18
Yeşua öğrencilerine, hiç vazgeçmeden, sürekli dua etmeleri gerektiğine dair şu benzetmeyi de anlattı: “Bir kentte Tanrı’dan korkmayan, insana saygı duymayan bir yargıç vardı. O kentte yaşayan dul bir kadın vardı. Sık sık yargıca gelip, ‘Davalımdan hakkımı al!’ diyordu. Yargıç bir süre istemedi, ancak sonra kendi kendine, ‘Her ne kadar Tanrı’dan korkmaz, insana saygı duymasam da, yine bu dul kadın beni rahatsız ettiği için onun hakkını alacağım. Yoksa sürekli gelip beni yıpratacak’ dedi.”
Efendi şöyle dedi: “Adaletsiz yargıcın ne dediğini dinleyin. Tanrı onlar için sabırlı olsa da, gece gündüz kendisine yakaran seçilmişlerinin öcünü almayacak mı? Size şunu söyleyeyim, onların öcünü çarçabuk alacaktır. Yine de İnsanoğlu geldiği zaman, acaba yeryüzünde iman bulacak mı?”
Yeşua şu benzetmeyi de kendi doğruluklarına güvenip diğerlerini hor gören bazı kişilere söyledi: 10 “İki adam dua etmek için tapınağa çıktı. Bunlardan biri Ferisi, diğeri ise vergi görevlisiydi. 11 Ferisi ayağa kalkıp kendi kendine şöyle dua etti: ‘Tanrım, diğer insanlar- soyguncular, hak yiyenler, zina edenler- şu vergi görevlisi gibi olmadığım için sana şükrediyorum. 12 Haftada iki gün oruç tutuyor, tüm kazancımın ondalığını veriyorum.’ 13 Ama vergi görevlisi, uzakta durup gözlerini bile göğe kaldırmak istemedi. ‘Tanrım, ben günahkâra, merhamet et!’ diyerek göğsünü dövdü. 14 Size şunu söyleyeyim, bu adam ötekinden daha aklanmış olarak evine indi.
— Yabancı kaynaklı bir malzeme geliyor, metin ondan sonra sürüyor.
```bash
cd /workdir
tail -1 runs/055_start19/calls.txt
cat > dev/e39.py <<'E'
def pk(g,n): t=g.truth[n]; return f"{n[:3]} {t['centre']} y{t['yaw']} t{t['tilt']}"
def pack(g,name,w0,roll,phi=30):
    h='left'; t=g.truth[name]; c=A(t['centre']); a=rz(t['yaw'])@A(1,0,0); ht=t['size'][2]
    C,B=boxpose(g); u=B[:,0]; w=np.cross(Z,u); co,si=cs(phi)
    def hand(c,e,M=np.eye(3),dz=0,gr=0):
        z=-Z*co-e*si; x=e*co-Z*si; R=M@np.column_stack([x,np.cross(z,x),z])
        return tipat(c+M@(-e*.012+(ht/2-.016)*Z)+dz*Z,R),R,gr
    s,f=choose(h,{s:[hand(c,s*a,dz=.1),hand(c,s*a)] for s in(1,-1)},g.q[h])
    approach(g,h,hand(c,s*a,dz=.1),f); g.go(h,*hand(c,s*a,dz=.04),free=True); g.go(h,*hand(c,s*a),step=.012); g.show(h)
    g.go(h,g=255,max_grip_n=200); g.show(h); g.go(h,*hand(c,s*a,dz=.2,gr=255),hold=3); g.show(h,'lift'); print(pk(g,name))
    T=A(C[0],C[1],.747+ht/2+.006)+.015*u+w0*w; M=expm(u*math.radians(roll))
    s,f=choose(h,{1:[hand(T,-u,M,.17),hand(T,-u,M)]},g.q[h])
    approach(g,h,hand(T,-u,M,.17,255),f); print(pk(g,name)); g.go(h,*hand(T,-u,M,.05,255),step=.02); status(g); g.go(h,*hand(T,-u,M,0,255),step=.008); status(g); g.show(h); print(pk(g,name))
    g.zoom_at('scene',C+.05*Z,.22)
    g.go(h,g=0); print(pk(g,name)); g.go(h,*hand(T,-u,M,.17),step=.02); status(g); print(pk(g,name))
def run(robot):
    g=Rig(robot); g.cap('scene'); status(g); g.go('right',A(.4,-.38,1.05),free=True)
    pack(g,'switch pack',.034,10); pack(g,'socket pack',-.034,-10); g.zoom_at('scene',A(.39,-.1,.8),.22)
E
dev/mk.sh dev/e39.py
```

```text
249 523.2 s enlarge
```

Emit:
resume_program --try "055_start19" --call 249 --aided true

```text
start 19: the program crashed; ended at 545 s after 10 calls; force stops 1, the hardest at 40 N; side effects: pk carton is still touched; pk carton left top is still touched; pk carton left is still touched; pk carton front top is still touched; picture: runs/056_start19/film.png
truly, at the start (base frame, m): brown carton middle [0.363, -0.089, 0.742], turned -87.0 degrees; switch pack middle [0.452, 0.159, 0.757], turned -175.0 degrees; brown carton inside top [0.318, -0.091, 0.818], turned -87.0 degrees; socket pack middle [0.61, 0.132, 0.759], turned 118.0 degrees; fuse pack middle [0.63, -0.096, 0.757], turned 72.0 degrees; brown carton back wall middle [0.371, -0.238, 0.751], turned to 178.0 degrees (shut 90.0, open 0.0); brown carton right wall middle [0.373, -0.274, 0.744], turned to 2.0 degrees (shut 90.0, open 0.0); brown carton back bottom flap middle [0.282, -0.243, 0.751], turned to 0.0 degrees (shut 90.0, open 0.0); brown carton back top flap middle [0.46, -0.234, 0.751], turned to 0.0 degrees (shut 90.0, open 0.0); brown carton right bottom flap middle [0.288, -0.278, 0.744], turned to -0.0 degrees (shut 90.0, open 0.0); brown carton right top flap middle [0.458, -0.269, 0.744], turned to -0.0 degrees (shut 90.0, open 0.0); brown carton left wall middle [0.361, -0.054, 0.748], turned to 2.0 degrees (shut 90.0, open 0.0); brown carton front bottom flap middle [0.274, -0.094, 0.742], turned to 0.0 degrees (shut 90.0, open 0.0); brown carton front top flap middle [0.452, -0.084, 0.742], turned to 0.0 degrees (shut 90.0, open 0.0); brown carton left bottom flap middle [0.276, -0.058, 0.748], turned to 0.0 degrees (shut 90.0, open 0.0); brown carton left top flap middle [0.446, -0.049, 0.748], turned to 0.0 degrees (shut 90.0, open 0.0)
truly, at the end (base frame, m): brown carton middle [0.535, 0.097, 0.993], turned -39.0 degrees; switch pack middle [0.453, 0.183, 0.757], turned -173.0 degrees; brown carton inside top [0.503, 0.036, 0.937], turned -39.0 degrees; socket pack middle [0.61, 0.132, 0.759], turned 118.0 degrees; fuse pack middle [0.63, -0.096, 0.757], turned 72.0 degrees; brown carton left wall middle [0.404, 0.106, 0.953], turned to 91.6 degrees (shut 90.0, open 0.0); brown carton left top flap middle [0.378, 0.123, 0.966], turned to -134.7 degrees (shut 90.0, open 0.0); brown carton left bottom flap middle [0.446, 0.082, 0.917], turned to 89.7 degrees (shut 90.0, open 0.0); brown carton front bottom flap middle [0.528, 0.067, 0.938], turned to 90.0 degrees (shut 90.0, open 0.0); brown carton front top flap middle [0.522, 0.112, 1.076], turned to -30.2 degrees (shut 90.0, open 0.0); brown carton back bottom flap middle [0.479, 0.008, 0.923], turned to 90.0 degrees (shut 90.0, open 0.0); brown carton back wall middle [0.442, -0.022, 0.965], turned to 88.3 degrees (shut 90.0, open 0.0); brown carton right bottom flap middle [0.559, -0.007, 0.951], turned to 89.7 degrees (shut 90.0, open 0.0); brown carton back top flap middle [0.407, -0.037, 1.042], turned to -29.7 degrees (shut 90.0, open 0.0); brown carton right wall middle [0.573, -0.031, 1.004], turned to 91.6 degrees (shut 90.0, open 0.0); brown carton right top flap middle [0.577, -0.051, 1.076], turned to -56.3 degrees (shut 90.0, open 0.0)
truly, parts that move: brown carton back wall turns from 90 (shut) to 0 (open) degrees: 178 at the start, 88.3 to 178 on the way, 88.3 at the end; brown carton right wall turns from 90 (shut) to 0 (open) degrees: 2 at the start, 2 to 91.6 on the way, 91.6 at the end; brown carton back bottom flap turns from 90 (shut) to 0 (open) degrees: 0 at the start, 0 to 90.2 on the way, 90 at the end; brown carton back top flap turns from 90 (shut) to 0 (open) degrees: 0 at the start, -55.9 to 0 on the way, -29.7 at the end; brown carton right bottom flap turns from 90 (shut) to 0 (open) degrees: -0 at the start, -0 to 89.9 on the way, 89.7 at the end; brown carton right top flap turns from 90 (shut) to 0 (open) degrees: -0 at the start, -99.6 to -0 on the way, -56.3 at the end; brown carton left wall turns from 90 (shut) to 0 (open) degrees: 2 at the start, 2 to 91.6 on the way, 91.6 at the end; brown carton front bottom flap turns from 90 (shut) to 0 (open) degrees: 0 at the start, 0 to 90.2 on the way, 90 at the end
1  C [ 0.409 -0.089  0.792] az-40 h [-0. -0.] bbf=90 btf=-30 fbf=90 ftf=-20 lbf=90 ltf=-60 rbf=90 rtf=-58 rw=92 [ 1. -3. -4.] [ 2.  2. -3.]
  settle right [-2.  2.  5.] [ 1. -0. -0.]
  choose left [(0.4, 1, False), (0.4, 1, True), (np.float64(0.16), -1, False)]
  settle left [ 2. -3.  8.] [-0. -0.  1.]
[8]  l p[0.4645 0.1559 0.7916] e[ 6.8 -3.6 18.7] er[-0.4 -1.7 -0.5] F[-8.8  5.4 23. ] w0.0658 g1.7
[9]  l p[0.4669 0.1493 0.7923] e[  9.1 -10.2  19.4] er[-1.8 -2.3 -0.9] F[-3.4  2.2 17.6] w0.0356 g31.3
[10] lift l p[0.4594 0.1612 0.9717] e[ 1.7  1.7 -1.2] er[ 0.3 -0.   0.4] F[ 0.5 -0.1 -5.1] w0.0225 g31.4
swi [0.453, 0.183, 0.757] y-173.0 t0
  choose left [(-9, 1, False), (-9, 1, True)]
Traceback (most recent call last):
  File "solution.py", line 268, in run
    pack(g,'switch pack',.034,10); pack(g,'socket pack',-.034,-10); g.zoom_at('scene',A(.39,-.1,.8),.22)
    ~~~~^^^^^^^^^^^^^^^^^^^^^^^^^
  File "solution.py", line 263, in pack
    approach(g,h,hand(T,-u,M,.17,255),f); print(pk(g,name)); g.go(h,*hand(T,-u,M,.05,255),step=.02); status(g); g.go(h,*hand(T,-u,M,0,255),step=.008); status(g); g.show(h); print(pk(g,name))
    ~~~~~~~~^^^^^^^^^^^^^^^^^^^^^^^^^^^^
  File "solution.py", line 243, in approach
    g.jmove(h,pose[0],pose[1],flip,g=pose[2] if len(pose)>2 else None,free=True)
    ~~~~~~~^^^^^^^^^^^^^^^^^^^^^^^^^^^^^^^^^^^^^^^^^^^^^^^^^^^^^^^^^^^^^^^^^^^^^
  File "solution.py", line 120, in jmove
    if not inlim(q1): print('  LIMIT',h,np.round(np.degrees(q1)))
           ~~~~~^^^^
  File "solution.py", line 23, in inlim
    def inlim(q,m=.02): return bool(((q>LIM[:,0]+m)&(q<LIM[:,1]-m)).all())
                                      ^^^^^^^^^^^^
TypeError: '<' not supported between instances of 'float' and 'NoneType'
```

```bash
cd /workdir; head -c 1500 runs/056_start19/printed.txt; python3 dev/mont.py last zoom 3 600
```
Çünkü kendini yücelten herkes alçaltılacak, kendini alçaltan ise yüceltilecektir.”
15 Yeşua’nın yanına dokunması için bebekleri bile getiriyorlardı. Ama öğrenciler bunu görünce onları azarladılar. 16 Yeşua onları çağırıp dedi, “Bırakın çocukları, bana gelsinler, onlara engel olmayın! Çünkü Tanrı’nın Krallığı böylelerinindir. 17 Size doğrusunu söyleyeyim, Tanrı’nın Krallığı'nı küçük bir çocuk gibi kabul etmeyen, bu egemenliğe asla girmeyecektir.”
18 Önderlerden birisi Yeşua’ya, “İyi Öğretmenim, sonsuz yaşamı miras almak için ne yapmalıyım?” diye sordu.
19 Yeşua ona şunu sordu, “Bana neden iyi diyorsun? İyi olan yalnız biri var, O da Tanrı’dır. 20 Buyrukları biliyorsun: ‘Zina etmeyeceksin’, ‘Adam öldürmeyeceksin’, ‘Çalmayacaksın’, ‘Yalan yere tanıklık etmeyeceksin’, ‘Babana ve annene saygı göstereceksin’ ”
21 “Tüm bunları gençliğimden beri tutuyorum” dedi.
22 Yeşua bunu duyunca ona, “Hâlâ bir eksiğin var. Sahip olduğun her şeyi sat, yoksullara dağıt. O zaman gökte hazinen olur. Sonra gel, beni takip et” dedi.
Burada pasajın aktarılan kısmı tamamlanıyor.